Porfirinas Cluster como Modelos de Citocromo P-450
Tendo em vista o exposto acima, torna-se evidente que uma supermolécula como o Mn(TCP) apresenta grande potencialidade como modelo de citocromo P-450, pois o caráter receptor dos clusters de rutênio pode ser modulado simplesmente alterando-se o seu estado de oxidação. Assim, a oxidação dos complexos de rutênio periféricos, do estado (III,III,III) para o estado (III,III,IV), aumenta o caráter receptor de elétrons dos mesmos. Esse efeito torna-se ainda mais pronunciado caso o cluster seja oxidado ao estado (III,IV,IV). Nesse caso, espera-se uma diminuição acentuada da densidade eletrônica do anel porfirínico e conseqüentemente do íon metálico coordenado ao mesmo. Além disso, o potencial de oxidação do anel porfirínico deve-se deslocar para regiões cada vez mais positivas, tornando-o muito mais resistente a ataques de agentes oxidantes. De fato, os estudos de voltametria cíclica e espectroeletroquímica do Mn(TCP) não indicaram nenhuma evidência dessa reação até +1,5 V. O estudo comparativo da Mn(TCP) e Mn(4-TPyP) para a reação de epoxidação do cicloocteno pelo iodosilbenzeno, em acetonitrila, não revelou nenhuma diferença significativa entre a atividade catalítica dos mesmos. Contudo, cicloexano foi oxidado seletiva e eficientemente a cicloexanol (45%) na presença de Mn(TCP), enquanto uma mistura (27% cicloexanol e 13% cicloexanona) foi obtida na presença de Mn(4-TPyP).

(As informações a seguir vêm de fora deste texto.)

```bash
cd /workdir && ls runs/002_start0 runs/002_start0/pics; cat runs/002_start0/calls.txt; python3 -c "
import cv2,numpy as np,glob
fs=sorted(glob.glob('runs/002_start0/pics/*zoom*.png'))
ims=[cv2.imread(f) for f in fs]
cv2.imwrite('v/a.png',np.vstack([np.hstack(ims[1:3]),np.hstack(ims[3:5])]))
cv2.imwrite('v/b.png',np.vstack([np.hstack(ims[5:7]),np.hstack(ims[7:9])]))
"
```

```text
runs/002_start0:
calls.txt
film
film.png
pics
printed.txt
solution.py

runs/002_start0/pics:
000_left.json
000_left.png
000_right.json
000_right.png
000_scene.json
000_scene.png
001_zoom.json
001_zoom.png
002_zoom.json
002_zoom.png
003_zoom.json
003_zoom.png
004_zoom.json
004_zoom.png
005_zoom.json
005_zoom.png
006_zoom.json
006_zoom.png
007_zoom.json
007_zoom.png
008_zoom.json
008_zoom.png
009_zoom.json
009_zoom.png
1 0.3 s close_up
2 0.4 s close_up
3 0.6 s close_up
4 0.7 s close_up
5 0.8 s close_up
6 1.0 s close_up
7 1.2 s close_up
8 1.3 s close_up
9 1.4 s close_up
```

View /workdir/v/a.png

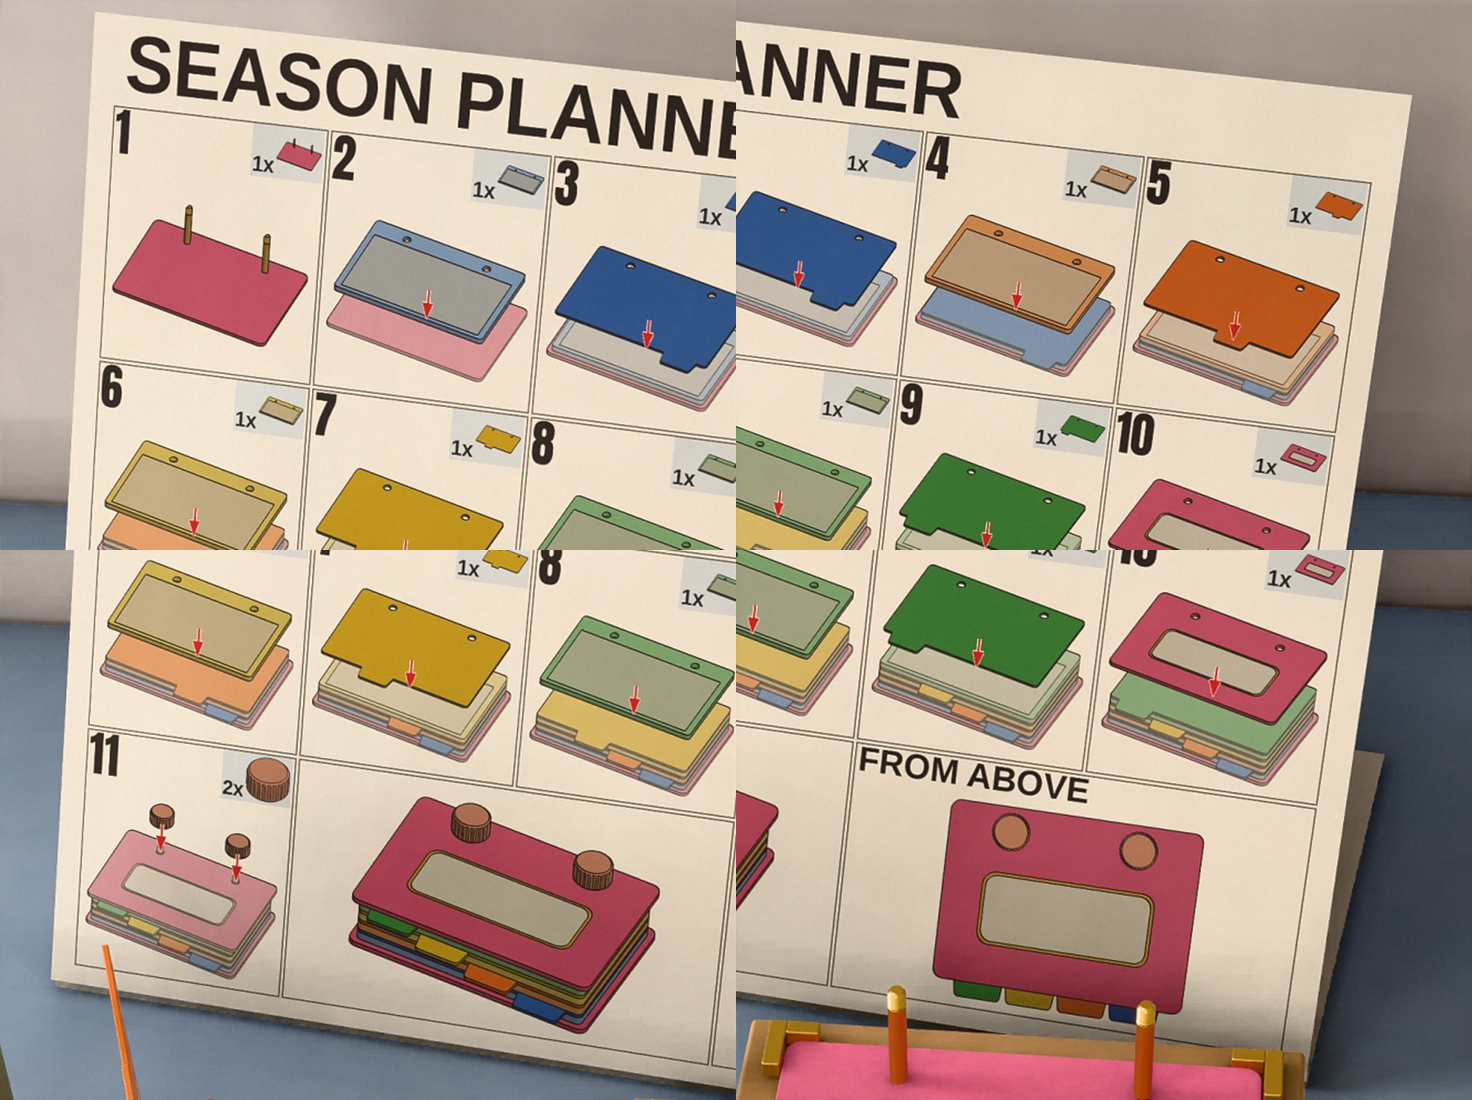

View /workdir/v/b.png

Supõe-se que o oxo complexo de alta valência, O=MnV(P), seja a espécie ativa responsável por essa reação catalítica. Porém, é muito difícil detectá-la, devido à sua elevada reatividade e, conseqüentemente, curto tempo de vida. Recentemente, contudo, Groves et alli verificaram a formação da espécie O=MnV(T-4-MPyP) 30 ms após a mistura de Mn(T-4-MPyP) com ácido peroxiclorobenzóico, em meio aquoso. Essa espécie decai lentamente (k=5,7 s-1) levando à formação da espécie menos reativa O=MnIV(T-4-MPyP). Por isso, tentou-se detectar a espécie O=MnV(TCP) misturando-se Mn(TCP) e uma suspensão de iodosilbenzeno em dicloroetano, numa cela de fluxo, e registrando-se espectros uv-vis sucessivos na faixa de 0,4 a 120 s. Foi observado o rápido deslocamento da banda V de 473 para 427 nm, consistente com a formação de O=MnIV(TCP). Por outro lado, na presença do substrato cicloexano, nenhuma alteração foi observada nos espectros sucessivos da mistura reacional contendo Mn(TCP). Porém, quando este catalisador supramolecular foi substituído por Mn(4-TPyP), nas mesmas condições experimentais, notou-se a formação de O=MnIV(4-TPyP). Esses resultados foram explicados considerando-se que Mn(TCP) é um catalisador muito mais eficiente, e que a espécie ativa de alta valência reage muito rapidamente com o substrato cicloexano regenerando o complexo de partida. Por isso, o oxo complexo de alta valência não se acumula no meio, não podendo ser detectado na presença do substrato. Na ausência do mesmo, contudo, a espécie ativa deve decair rapidamente para a forma mais estável O=MnIV(TCP), não podendo ser detectado na escala de tempo utilizado nos experimentos. Além disso, o pequeno aumento de absorbância observado em torno de 850 nm foi explicado com sendo um indicativo de que o potencial do O=MnIV(P) é apenas um pouco maior que da espécie Ru(III,III,IV). Logo, todos os clusters de rutênio periféricos devem estar pelo menos no estado (III,III,IV), na espécie ativa O=MnV(TCP), estabilizando o anel porfirínico e aumentando a reatividade daquele oxo complexo de alta valência.
Logo, quando esse complexo é utilizado como catalisador de uma reação redox, o estado de oxidação dos complexos periféricos das porfirinas clusters se ajusta espontaneamente às condições do meio, melhorando a atividade catalítica do sítio ativo (efeito eletrônico e sinergístico). Além disso, os clusters periféricos podem atuar como cofatores armazenando quatro ou mais equivalentes de oxidação ou redução, facilitando a ocorrência de reações multieletrônicas. Tais características são específicas das porfirinas polinucleares, evidenciando as vantagens dos materiais inorgânicos supramoleculares como catalisadores redox multieletrônicos.